Earlier this year I found out my husband cheated on me and gave me chlamydia shortly after giving birth to our first child. I never suspected anything, not even that I had an infection. The whole thing felt like my world had shattered. I only found out by going to the doctor thinking my body was still wacky due to post-partum healing. I had a routine appointment with a standard lab order. Week and a half later I get a call from the doctor's office. Literally having a hallmark family moment, laughing and feeding the baby with my husband, when they informed me over the phone that I was positive for Chlamydia. Everything was blurry, my heart was racing, and I could feel my stomach in my throat. I will never forget that day; the week before my first ever Mother's Day at that.

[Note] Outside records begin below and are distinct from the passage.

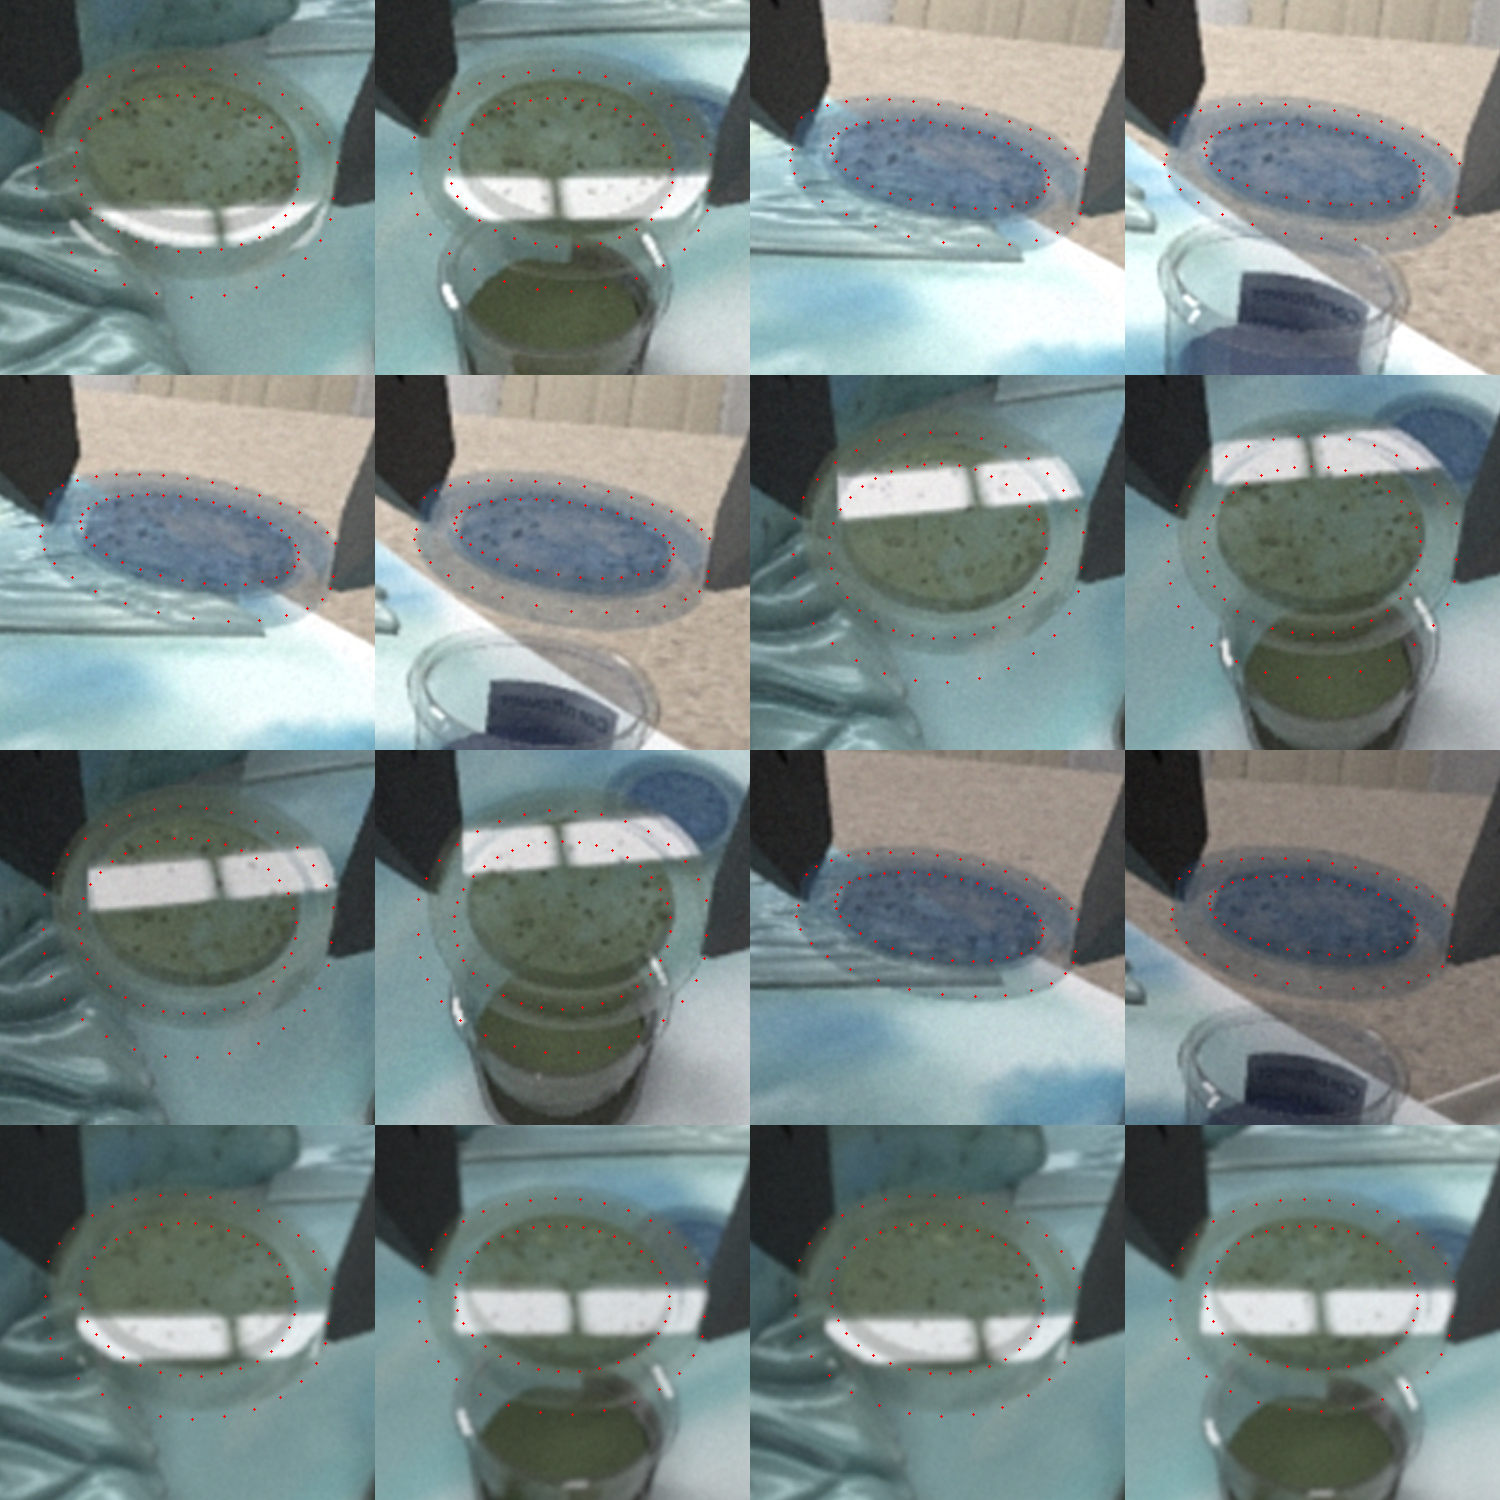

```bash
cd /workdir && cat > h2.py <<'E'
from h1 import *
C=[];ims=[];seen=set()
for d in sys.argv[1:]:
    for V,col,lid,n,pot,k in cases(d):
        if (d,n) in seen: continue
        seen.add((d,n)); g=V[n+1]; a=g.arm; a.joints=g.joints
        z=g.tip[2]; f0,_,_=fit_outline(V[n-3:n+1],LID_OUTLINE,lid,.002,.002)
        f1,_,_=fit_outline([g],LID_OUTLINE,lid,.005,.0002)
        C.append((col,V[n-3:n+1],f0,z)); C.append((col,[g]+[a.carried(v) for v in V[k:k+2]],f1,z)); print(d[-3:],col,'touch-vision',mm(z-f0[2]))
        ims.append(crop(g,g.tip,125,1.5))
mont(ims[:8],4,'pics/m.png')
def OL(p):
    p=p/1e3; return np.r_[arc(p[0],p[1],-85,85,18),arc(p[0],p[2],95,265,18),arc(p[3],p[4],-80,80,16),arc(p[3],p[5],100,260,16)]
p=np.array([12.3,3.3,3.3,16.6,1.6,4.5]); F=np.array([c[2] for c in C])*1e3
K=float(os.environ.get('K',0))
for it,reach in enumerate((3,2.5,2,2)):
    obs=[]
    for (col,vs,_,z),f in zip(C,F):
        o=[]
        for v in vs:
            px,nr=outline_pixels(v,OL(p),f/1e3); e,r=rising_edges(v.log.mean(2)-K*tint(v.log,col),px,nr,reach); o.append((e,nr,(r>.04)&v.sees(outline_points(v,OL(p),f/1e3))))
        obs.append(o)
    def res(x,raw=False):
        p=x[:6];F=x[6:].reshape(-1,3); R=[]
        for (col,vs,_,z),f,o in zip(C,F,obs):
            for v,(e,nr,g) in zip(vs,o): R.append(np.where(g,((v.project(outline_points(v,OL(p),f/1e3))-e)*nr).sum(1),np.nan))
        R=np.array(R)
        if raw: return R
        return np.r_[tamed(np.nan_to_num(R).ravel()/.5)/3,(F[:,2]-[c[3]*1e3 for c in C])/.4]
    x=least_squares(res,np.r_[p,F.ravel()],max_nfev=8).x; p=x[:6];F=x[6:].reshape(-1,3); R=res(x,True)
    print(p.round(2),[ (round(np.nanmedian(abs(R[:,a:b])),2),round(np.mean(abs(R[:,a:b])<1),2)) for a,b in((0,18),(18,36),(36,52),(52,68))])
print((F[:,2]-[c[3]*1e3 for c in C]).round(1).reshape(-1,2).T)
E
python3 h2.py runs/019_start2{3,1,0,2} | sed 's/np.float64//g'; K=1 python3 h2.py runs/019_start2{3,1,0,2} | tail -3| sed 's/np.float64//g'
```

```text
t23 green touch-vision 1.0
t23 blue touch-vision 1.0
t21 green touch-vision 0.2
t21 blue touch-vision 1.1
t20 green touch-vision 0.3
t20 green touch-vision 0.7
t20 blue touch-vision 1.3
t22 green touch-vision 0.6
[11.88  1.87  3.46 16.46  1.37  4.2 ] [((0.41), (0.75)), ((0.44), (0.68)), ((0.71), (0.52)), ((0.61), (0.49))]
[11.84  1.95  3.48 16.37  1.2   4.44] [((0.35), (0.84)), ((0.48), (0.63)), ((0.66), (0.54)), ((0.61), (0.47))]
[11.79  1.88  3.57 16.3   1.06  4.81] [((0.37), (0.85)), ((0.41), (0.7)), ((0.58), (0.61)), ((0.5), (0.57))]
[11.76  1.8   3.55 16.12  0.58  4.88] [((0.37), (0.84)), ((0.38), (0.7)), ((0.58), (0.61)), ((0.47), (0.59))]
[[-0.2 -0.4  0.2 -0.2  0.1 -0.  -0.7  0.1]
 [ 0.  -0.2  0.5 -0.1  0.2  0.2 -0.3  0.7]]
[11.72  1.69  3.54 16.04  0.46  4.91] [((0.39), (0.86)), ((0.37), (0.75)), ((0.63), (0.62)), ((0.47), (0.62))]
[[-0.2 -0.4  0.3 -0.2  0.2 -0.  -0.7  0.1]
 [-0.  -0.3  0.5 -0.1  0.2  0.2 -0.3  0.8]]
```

It's been 5 months since that day and it's been an emotional roller coaster. Due to complicated circumstances we are unfortunately cohabiting while separated. He sleeps in the guest room and keeps to his separate living area while we continue to parent as normal as possible. Opposing work schedules makes things better, so the weekends are the most uncomfortable for the most part. Due to the cohabiting we sometimes fall back into old routine, like grocery shopping, cooking large portions, but nothing romantic. This also results in many arguments.
He repeats that he wants to try to redeem the marriage, but I have made up my mind about filing for divorce and have told him so over and over. For months he has made it difficult to schedule notary appointments needed so I can actually begin the filing process. I had been extremely stressed with college courses and changes at work so he took advantage of my exhaustion.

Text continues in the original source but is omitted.